Jumat, 11 Mei 2012

Telaah Kritis Penguatan Kapasitas Peran Parpol Sebagai Pilar Utama Demokrasi

Oleh: Hendra Alfani 

Jurnal Ilmiah Dinamika Vol. 1 No. 1 Juni 2008 ISSN 1979 – 0899X

Telaah Kritis Penguatan Kapasitas Peran Parpol Sebagai Pilar Utama Demokrasi 
Oleh: Hendra Alfani *) 

Abstract 

This theoretical-critical analysis try to picture the strenghtening dinamics and political change climate in consolidation context of local democracy in transition period and also the birth of new potential political strenght in Indonesian society for the last three years.
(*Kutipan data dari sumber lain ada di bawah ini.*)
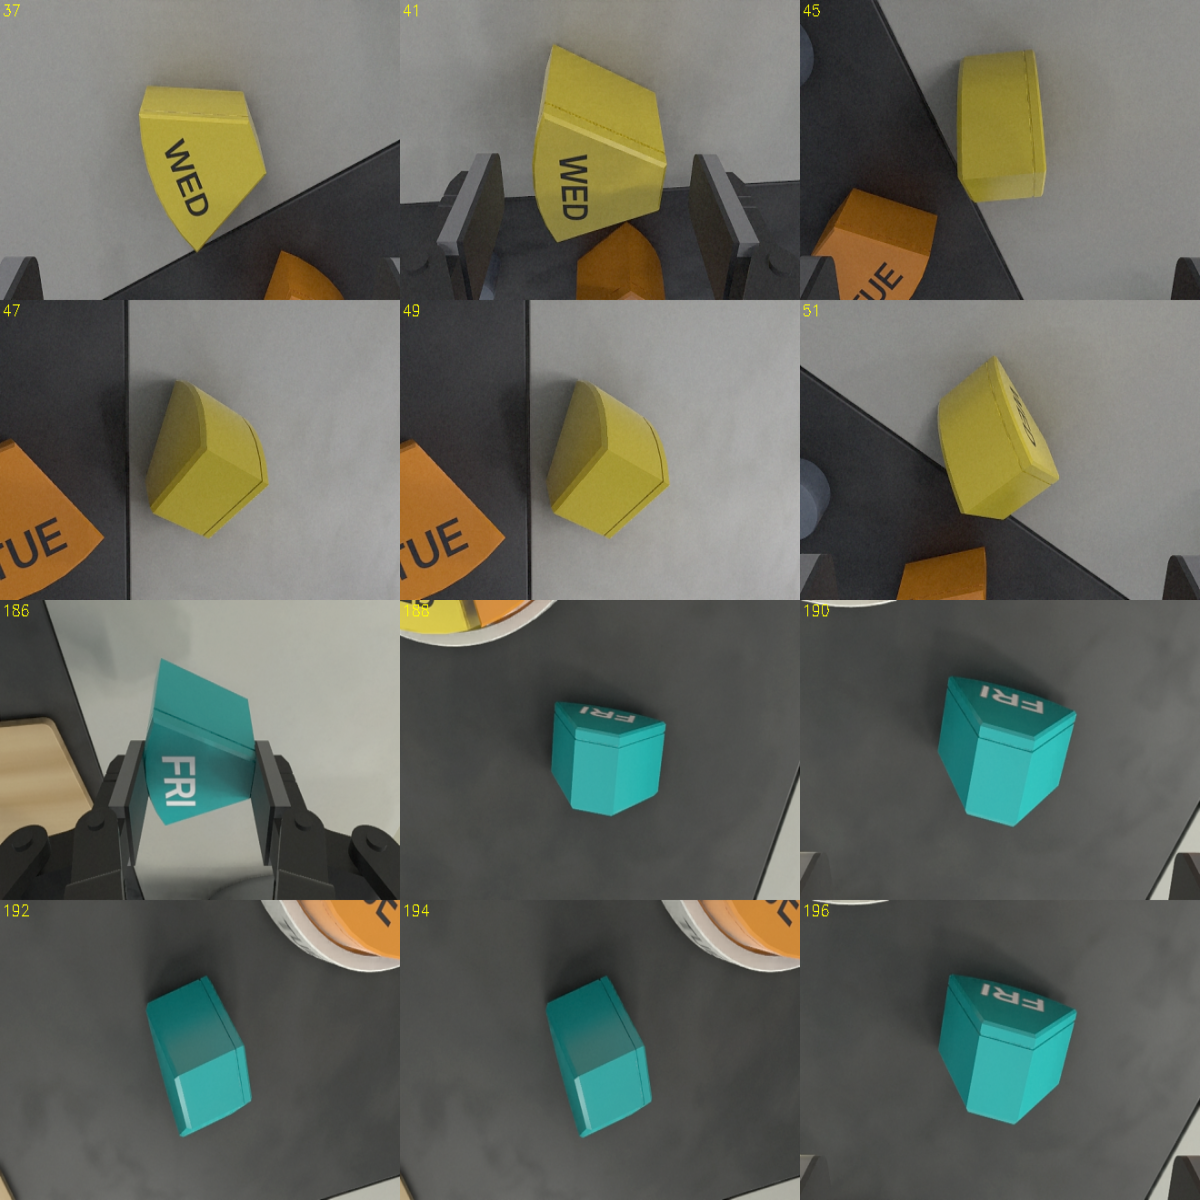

Next in that context, this idea submit some significant action agendas which are proper to call attention of political party in strengthening the capacity as main democration, both in district head general election (pemilihan umum kepala daerah/pemilukada), and toward 2009 general election (pemilihan umum /pemilu).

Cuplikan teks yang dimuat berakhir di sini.